Brooke also found herself working through the trauma of the generations who came before her—both the traumas she witnessed and the traumas she suspected but remained unspoken in her family. “A lot of this is perpetuated because we’re not showing healthy signs of love, and what it [looks like] to love someone and what is acceptable and what isn’t acceptable. Those are learned behaviors that we learn from our mothers and our fathers or our aunts and uncles,” said Brooke. “I know what my abuser came from too and that he was just perpetuating that cycle.” 

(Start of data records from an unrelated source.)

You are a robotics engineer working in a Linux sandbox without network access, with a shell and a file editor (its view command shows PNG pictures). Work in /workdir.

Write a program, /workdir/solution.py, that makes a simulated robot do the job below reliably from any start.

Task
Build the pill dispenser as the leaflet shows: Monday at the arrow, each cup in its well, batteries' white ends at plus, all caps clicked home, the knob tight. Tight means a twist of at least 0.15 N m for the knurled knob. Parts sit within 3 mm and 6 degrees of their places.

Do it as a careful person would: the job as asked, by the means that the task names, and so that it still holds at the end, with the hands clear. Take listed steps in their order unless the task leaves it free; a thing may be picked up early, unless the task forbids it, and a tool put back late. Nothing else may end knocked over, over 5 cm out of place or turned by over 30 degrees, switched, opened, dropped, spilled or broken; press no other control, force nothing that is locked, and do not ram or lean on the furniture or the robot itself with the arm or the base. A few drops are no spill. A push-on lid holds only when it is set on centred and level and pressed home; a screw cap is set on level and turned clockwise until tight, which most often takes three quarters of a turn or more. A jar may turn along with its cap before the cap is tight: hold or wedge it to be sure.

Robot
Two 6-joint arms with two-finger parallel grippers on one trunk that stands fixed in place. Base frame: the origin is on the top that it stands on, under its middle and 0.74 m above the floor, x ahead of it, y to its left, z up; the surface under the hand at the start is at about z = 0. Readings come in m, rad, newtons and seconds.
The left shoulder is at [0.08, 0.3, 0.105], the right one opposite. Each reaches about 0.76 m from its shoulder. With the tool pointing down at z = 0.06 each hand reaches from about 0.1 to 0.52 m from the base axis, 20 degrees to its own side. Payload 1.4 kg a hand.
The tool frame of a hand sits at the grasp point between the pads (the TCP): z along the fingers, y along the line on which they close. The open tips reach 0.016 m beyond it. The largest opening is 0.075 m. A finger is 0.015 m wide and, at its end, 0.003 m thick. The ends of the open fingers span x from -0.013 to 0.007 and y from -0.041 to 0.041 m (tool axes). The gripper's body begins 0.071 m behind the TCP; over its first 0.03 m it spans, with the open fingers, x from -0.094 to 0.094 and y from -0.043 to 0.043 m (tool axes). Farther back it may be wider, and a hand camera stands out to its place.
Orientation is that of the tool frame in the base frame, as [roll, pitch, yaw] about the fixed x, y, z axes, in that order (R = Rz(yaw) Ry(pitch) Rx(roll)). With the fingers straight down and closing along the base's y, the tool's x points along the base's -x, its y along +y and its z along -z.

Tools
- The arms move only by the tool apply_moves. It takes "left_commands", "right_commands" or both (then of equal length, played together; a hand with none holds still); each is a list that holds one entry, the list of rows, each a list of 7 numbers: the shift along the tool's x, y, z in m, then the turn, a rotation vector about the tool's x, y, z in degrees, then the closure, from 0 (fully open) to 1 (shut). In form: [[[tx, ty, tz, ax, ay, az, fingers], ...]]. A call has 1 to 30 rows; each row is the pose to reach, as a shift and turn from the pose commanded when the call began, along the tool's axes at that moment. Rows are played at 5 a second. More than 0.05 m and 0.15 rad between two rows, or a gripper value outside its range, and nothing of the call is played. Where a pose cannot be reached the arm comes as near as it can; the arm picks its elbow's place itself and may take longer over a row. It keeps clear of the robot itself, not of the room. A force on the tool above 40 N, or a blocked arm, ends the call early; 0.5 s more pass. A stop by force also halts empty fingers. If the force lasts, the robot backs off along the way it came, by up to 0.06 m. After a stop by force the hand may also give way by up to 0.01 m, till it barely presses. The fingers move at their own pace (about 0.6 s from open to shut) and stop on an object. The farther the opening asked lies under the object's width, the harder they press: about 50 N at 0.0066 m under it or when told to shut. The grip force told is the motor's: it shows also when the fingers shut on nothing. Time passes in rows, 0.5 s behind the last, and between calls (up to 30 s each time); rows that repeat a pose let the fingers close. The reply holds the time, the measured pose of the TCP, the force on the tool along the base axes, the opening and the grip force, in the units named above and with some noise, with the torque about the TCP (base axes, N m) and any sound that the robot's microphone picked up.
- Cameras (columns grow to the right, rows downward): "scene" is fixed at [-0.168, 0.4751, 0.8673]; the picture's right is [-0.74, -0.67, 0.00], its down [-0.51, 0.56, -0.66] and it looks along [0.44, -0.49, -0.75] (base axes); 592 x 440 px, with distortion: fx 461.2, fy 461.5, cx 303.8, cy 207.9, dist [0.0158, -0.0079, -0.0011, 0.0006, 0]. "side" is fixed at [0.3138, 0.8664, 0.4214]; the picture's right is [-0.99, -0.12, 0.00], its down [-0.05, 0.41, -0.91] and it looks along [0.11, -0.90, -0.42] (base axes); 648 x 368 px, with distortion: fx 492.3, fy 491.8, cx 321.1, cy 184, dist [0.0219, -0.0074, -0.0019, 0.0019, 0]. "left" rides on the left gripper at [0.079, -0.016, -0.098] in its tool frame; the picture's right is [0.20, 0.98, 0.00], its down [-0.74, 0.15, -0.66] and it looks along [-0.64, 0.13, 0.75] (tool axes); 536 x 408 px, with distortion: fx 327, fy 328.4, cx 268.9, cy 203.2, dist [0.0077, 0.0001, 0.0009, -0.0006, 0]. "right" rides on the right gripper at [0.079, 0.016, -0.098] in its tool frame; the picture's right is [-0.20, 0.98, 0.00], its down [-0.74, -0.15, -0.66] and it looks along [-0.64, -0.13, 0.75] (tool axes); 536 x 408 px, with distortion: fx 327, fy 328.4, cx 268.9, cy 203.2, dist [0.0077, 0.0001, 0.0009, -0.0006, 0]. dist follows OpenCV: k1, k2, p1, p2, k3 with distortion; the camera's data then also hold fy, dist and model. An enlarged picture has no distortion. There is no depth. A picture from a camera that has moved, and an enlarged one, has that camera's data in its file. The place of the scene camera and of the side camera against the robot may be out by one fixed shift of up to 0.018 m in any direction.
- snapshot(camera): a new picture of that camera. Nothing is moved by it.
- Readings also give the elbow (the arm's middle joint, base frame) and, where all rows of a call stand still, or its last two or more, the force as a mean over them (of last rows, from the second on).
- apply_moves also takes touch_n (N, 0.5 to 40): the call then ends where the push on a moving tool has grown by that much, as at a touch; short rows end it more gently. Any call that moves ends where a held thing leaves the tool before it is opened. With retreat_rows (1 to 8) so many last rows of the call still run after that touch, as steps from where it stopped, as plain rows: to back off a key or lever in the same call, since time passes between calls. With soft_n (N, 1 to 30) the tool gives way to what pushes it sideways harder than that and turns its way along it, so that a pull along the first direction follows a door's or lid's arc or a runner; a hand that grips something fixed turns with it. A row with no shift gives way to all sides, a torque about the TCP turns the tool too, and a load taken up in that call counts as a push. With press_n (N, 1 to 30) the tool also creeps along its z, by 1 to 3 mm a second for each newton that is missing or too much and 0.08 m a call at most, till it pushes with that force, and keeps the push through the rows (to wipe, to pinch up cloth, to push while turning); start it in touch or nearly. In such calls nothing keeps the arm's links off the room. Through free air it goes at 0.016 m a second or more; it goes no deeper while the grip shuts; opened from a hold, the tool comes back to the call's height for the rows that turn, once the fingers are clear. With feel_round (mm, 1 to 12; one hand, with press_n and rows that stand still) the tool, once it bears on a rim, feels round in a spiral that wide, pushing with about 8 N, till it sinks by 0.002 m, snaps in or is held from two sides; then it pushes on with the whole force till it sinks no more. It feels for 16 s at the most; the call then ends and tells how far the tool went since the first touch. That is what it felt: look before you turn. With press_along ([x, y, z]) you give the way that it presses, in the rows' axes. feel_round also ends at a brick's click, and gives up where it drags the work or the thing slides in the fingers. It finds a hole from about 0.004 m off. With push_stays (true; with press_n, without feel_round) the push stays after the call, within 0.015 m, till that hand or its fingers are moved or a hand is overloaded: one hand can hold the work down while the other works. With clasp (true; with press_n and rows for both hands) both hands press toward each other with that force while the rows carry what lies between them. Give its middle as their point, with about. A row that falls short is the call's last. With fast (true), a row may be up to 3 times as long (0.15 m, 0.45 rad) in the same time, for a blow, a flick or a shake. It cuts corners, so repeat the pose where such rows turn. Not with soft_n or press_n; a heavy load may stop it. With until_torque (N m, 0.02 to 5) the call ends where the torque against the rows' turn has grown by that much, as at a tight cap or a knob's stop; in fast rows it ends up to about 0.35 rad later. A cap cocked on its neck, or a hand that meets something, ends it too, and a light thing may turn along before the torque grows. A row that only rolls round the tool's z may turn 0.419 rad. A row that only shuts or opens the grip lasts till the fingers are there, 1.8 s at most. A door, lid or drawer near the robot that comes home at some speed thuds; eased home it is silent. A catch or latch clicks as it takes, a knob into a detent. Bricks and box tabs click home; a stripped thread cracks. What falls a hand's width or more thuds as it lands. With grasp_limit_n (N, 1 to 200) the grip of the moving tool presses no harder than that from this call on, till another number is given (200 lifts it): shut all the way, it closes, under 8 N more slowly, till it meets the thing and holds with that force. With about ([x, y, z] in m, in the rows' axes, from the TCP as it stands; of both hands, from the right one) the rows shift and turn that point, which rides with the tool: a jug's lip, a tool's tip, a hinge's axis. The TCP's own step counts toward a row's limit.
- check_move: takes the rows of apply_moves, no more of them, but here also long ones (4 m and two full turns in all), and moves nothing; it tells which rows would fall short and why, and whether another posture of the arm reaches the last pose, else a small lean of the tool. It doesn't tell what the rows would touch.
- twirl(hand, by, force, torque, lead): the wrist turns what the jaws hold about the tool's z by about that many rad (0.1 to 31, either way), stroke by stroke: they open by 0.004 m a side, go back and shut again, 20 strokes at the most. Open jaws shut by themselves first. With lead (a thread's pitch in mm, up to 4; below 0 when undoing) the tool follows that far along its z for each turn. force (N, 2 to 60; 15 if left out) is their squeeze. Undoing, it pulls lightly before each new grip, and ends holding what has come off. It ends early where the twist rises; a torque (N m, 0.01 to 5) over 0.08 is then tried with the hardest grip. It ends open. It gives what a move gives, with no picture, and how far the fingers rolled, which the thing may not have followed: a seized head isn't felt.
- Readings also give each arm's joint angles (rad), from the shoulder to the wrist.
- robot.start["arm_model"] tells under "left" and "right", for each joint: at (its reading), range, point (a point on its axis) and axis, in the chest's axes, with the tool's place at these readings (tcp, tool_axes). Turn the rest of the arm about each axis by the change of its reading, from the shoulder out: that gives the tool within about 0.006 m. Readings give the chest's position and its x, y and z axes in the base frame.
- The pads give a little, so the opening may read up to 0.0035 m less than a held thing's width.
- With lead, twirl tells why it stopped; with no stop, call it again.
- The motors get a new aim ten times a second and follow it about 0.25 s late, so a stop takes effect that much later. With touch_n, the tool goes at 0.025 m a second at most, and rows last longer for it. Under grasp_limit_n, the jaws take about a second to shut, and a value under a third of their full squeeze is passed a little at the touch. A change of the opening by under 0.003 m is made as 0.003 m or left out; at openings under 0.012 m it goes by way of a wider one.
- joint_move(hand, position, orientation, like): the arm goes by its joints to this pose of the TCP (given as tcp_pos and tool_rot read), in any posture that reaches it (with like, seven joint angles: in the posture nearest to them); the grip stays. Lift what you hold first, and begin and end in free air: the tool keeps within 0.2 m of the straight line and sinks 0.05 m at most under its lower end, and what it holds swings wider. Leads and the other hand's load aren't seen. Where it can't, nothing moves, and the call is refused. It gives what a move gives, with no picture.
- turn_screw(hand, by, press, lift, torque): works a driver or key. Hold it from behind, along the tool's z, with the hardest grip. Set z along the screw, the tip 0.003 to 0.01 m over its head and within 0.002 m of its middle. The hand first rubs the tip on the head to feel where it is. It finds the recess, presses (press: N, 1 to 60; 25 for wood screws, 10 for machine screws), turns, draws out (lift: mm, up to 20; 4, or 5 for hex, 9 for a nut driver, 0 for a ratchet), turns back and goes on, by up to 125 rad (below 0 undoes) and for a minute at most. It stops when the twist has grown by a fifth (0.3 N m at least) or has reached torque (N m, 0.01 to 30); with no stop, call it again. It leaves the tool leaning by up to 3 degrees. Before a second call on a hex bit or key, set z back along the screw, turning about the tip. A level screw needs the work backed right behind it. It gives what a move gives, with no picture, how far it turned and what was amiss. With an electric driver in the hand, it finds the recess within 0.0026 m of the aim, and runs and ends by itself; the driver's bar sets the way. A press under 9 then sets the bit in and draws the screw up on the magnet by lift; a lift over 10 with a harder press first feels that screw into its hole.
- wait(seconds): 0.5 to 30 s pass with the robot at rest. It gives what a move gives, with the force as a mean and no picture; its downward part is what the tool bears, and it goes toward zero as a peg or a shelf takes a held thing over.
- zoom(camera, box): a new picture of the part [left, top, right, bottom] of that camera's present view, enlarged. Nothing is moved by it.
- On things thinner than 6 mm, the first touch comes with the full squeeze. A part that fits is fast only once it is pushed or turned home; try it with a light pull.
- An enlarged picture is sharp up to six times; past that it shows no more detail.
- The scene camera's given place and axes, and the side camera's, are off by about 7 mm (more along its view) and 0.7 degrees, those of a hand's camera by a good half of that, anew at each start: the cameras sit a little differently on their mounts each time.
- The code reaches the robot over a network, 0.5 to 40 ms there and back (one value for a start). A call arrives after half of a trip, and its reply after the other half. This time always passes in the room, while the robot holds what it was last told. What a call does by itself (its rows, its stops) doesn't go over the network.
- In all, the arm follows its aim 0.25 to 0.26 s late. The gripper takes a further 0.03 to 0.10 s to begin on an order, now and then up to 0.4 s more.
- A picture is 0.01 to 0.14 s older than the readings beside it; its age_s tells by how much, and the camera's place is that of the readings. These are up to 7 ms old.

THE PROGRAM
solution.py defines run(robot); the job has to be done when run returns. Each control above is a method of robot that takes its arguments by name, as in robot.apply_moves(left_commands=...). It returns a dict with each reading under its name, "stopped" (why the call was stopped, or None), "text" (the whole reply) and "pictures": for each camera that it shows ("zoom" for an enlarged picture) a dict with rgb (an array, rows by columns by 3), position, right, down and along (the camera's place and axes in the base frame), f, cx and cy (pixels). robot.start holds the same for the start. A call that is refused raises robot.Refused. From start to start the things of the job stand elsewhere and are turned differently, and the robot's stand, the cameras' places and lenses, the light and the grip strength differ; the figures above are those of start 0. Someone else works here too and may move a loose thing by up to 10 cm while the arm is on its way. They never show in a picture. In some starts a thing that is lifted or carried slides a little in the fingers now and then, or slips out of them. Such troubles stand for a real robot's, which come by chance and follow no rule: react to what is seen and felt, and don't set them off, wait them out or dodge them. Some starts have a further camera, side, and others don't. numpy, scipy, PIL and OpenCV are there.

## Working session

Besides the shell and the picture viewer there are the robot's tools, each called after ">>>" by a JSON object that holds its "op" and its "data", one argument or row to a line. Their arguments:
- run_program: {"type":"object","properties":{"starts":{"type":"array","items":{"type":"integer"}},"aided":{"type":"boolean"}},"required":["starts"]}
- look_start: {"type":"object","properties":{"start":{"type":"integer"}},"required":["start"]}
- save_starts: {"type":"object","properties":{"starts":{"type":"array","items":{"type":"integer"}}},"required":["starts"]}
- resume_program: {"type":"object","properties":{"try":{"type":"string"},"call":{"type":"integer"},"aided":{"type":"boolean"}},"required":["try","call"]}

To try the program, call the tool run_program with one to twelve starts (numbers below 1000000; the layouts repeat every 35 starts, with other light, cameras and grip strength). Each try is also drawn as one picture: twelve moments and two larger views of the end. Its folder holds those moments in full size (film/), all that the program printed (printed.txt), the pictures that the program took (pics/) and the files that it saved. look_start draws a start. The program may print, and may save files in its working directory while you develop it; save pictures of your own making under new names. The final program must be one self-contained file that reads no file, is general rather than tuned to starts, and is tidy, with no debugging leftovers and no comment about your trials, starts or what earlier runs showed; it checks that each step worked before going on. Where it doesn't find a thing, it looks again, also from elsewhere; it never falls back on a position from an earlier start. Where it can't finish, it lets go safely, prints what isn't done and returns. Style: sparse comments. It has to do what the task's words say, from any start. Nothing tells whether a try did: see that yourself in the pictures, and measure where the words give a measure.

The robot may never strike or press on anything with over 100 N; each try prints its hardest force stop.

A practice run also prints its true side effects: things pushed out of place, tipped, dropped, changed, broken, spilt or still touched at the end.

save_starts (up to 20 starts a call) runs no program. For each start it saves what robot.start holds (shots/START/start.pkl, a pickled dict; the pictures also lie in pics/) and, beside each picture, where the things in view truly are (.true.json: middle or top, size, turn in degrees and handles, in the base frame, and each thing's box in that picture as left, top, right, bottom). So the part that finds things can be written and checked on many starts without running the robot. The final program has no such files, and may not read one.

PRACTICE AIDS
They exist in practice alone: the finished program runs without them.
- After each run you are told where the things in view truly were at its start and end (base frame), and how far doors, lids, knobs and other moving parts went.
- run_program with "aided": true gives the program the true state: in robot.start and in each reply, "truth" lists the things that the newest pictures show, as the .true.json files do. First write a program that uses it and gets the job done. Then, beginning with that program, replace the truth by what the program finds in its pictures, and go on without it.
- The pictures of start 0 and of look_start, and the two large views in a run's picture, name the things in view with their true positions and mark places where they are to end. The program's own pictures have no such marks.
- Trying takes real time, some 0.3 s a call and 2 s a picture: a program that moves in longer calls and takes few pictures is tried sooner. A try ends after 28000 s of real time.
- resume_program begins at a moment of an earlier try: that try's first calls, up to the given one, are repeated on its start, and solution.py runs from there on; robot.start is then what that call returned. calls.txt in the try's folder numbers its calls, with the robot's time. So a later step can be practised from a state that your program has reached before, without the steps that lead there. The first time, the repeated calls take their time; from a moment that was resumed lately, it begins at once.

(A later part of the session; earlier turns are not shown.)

The history of colonization and genocide experienced by many Indigenous people, combined with structural racism and historic disinvestment, impacted Brooke’s family directly.6Ronet Bachman, et al. “Violence Against American Indian and Alaska Native Women and the Criminal Justice Response: What is Known,” U.S. Department of Justice, 2008. “Disparities and Resilience Among American Indian and Alaska Native People who are Pregnant or Postpartum,” Centers for Disease Control and Prevention, 2024. “It’s perpetuated by other issues that we see in our communities, especially in Indigenous communities and other communities of color, where you don’t have access to healthcare and resources in the way that you need,” said Brooke. Her maternal grandfather, who was born and raised in the Choctaw Nation in what is formally recognized as the state of Oklahoma, struggled with alcoholism and became abusive when he drank, she remembers. But on the reservation where he lived first and then in a small, rural community where he moved later, there were few, if any, resources available to help him or his family heal. His children then experienced violence in their romantic relationships as adults. “It was mostly like verbal abuse [between my parents], yelling, screaming, berating, putting down, those types of things. That’s what I grew up with.” Brooke said. “I think it’s important to remember that there’s two components, and each component needs to be healed and protected for us to be able to work as a society. It’s not a one-sided issue.”

Brooke’s healing began slowly, finding peace in small moments during yoga classes, long walks, and meditation. “I just allowed my body and mind to heal. I would just be with it, be with myself,” said Brooke. And then over time, “I started rebuilding my life …. [and] started reflecting on the trauma I’d gone through.” 

Brooke found a passion for healing others as both an herbalist and a doula. In 2017, she started volunteering with Moms Demand Action and quickly became an outreach lead, working with local organizations. She is pursuing a bachelor’s degree in public health at the University of Wisconsin Milwaukee and working full-time at a health and wellness company. She hopes to work in violence prevention after graduation. 

“I wouldn’t be the person I am today—doing the things that I do—if I hadn’t gone through those experiences. Now, in some way, do I wish I hadn’t? Yes,” said Brooke. “But because I did, I’m able to do the work I do, to have the empathy that I have, to work with other survivors who are going through this, to work with women who are on the pathway to something like what I went through and prevent it.”